I am excited to be joining Regional Housing Legal Services as a Law Student intern this summer. Over the course of this internship, I look forward to gaining experience working with the legal resources that facilitate responsible housing and economic development across Pennsylvania.
My interest in economic opportunity began in undergrad after I spent a year working on the economic empowerment of local farmers by finding ways to localize New Jersey’s food system. Listening to farmers speak about their relationship to the land, spanning generations, opened my eyes to how land stewardship lies at the heart of community-building and economic justice.

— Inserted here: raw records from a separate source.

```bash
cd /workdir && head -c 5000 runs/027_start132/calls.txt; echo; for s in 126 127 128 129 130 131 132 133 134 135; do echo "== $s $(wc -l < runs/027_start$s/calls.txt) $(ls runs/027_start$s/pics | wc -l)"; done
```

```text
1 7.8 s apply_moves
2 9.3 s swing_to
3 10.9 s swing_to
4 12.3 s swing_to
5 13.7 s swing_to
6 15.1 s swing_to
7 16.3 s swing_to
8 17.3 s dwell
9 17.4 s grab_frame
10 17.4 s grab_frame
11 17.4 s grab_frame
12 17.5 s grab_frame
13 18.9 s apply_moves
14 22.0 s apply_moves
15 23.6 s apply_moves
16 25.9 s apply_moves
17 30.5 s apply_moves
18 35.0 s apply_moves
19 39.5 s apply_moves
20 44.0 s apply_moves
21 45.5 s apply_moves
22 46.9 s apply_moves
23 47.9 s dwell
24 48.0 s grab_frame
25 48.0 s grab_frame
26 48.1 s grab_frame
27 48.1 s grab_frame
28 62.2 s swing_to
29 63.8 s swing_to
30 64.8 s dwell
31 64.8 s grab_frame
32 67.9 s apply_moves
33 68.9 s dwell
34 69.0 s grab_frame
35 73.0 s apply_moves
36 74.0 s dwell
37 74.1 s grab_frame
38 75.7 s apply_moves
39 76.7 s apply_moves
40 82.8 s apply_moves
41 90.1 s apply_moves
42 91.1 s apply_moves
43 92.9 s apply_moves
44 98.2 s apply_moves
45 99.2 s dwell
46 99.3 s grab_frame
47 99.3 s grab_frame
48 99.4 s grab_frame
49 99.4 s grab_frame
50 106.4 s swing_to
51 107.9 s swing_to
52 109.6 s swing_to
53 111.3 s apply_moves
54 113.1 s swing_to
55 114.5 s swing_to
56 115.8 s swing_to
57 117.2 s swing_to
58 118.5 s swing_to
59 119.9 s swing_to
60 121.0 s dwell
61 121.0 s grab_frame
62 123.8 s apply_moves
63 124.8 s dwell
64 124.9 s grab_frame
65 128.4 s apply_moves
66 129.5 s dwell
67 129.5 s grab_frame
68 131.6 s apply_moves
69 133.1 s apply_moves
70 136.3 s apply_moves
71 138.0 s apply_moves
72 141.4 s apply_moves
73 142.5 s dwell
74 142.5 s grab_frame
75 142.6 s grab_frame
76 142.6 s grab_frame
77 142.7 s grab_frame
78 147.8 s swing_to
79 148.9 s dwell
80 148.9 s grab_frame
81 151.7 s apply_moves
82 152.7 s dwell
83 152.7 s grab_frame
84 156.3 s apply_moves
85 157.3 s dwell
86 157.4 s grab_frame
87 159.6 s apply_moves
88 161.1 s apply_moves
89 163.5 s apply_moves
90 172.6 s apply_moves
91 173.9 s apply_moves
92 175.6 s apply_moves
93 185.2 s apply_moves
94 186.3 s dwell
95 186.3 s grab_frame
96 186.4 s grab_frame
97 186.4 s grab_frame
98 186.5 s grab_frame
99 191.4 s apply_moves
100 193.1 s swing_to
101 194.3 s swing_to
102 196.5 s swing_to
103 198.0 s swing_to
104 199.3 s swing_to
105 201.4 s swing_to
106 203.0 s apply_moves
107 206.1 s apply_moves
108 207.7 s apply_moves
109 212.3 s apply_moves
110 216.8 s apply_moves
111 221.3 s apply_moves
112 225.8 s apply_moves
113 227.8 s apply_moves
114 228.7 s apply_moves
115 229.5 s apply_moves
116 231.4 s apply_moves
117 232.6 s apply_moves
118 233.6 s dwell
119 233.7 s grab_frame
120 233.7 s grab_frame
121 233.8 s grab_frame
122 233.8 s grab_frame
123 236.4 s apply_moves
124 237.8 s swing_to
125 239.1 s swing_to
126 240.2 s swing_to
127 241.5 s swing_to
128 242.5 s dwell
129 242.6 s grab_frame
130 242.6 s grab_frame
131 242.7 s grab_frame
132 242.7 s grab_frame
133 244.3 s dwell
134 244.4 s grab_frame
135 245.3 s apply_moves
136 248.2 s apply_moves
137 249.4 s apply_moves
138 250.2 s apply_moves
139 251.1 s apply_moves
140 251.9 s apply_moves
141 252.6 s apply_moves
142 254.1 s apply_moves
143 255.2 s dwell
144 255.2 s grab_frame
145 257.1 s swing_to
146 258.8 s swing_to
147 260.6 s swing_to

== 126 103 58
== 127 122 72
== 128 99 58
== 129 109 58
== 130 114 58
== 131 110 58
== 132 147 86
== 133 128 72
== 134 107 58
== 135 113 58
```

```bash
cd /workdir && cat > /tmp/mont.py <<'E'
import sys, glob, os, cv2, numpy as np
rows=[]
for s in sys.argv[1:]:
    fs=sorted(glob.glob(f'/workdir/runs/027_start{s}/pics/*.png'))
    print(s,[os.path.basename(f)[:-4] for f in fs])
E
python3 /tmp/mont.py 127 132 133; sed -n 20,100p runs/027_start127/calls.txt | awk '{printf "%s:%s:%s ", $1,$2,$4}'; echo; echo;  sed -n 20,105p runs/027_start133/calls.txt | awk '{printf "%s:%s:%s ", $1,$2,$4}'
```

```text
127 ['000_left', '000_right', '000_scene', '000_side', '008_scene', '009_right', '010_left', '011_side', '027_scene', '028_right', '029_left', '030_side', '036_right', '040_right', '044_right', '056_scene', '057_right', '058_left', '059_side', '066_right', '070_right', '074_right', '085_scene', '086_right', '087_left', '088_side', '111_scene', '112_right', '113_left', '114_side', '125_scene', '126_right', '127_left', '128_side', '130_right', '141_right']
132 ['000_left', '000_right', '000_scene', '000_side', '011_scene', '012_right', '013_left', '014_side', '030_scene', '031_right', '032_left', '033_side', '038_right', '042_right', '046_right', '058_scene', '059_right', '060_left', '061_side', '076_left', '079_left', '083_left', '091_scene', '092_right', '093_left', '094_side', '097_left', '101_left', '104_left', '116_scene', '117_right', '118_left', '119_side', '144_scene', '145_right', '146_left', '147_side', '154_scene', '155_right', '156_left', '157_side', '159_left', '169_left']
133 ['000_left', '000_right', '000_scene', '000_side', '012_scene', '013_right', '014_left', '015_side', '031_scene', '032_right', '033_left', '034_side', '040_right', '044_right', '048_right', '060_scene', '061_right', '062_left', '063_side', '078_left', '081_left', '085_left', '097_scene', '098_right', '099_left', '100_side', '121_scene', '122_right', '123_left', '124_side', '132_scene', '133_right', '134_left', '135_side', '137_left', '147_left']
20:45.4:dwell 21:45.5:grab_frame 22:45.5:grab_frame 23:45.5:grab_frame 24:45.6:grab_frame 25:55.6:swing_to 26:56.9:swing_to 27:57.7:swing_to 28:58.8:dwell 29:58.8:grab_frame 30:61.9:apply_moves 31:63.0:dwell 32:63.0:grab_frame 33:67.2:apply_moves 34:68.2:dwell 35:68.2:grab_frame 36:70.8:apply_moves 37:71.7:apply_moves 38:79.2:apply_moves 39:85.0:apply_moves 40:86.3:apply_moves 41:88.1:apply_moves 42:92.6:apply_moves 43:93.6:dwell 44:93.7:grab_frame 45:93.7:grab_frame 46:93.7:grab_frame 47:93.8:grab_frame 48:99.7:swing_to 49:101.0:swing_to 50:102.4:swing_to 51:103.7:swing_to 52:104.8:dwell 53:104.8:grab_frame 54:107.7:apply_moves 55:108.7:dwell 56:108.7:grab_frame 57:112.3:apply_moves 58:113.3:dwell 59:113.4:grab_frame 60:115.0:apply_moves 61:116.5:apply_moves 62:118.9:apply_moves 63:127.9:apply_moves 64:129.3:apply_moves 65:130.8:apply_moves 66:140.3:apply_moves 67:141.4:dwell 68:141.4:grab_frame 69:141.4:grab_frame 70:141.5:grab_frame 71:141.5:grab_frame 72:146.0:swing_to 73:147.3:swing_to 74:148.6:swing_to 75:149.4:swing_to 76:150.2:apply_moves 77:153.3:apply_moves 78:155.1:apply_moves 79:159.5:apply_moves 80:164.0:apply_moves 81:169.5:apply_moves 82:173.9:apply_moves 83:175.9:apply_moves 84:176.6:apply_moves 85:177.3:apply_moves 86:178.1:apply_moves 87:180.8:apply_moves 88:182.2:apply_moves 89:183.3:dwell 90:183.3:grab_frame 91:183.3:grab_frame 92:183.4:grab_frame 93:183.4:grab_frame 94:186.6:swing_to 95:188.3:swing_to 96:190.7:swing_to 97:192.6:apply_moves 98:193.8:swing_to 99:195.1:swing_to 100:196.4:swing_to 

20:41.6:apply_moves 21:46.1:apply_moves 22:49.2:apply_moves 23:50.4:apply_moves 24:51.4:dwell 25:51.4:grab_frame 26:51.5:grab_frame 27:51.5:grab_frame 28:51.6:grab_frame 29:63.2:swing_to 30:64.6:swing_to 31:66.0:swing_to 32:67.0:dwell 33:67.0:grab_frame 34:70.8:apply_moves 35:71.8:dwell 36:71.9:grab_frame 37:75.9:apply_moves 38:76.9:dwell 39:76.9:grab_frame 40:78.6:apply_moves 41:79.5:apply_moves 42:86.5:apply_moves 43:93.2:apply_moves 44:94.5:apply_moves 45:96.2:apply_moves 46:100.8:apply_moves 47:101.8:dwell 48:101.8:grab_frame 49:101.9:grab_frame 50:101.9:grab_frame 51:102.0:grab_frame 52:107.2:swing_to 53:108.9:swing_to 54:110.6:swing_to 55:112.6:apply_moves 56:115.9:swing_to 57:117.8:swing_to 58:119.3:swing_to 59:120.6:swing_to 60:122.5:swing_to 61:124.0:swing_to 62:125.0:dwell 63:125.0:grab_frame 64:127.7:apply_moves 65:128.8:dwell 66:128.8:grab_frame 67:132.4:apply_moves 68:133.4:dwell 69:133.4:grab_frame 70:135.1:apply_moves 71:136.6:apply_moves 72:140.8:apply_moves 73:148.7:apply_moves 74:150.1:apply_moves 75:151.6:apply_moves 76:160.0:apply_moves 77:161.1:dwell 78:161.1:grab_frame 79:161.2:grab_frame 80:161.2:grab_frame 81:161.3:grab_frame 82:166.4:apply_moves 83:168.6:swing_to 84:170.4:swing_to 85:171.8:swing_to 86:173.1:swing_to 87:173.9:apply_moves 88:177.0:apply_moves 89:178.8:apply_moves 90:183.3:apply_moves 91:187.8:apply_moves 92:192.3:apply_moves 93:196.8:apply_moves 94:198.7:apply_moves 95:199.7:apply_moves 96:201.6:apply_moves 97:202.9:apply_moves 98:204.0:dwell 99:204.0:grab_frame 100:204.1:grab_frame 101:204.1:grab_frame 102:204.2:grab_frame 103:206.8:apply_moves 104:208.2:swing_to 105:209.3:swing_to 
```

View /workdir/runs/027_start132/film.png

After graduation, I moved to Tulsa, Oklahoma to work as a community development specialist. Having grown up in the Philadelphia area, I was unfamiliar with Tulsa’s history. Learning about Tulsa’s complicated past gave me more insight into how land and community go hand-in-hand. Though a century had passed, the community still felt the impacts of lost homes, lost livelihoods, and lost neighbors as a result of the 1921 Race Massacre. Subsequent policy decisions could not fix, and in many cases worsened, the harm. I was fortunate to join a team that was dedicated to dismantling systemic barriers to economic and racial equity. Through my colleagues and mentors, I began learning about the financial resources available to build together, grow together, and work towards the goal of making sure every member of the community has quality housing that they can afford. One of my favorite parts of the work was helping implement the city’s Affordable Housing Trust Fund.
During my summer at RHLS, I am excited to gain exposure to the legal strategies that help increase affordability in my home state of Pennsylvania. My internship builds on the work I’ve done so far in my career, but with a new lens: creating the legal documents and structures that get affordable housing projects off the ground. From community land trust ground leases to nonprofit tax forms, I am already learning about a wide variety of legal tools that allow this work to be done. I am looking forward to also conducting policy research that examines how different state laws affect the feasibility of small-scale housing development projects.
I am grateful to RHLS for the opportunity to bridge my past experience with my future career as a public interest lawyer and to spend my 1L summer doing meaningful work.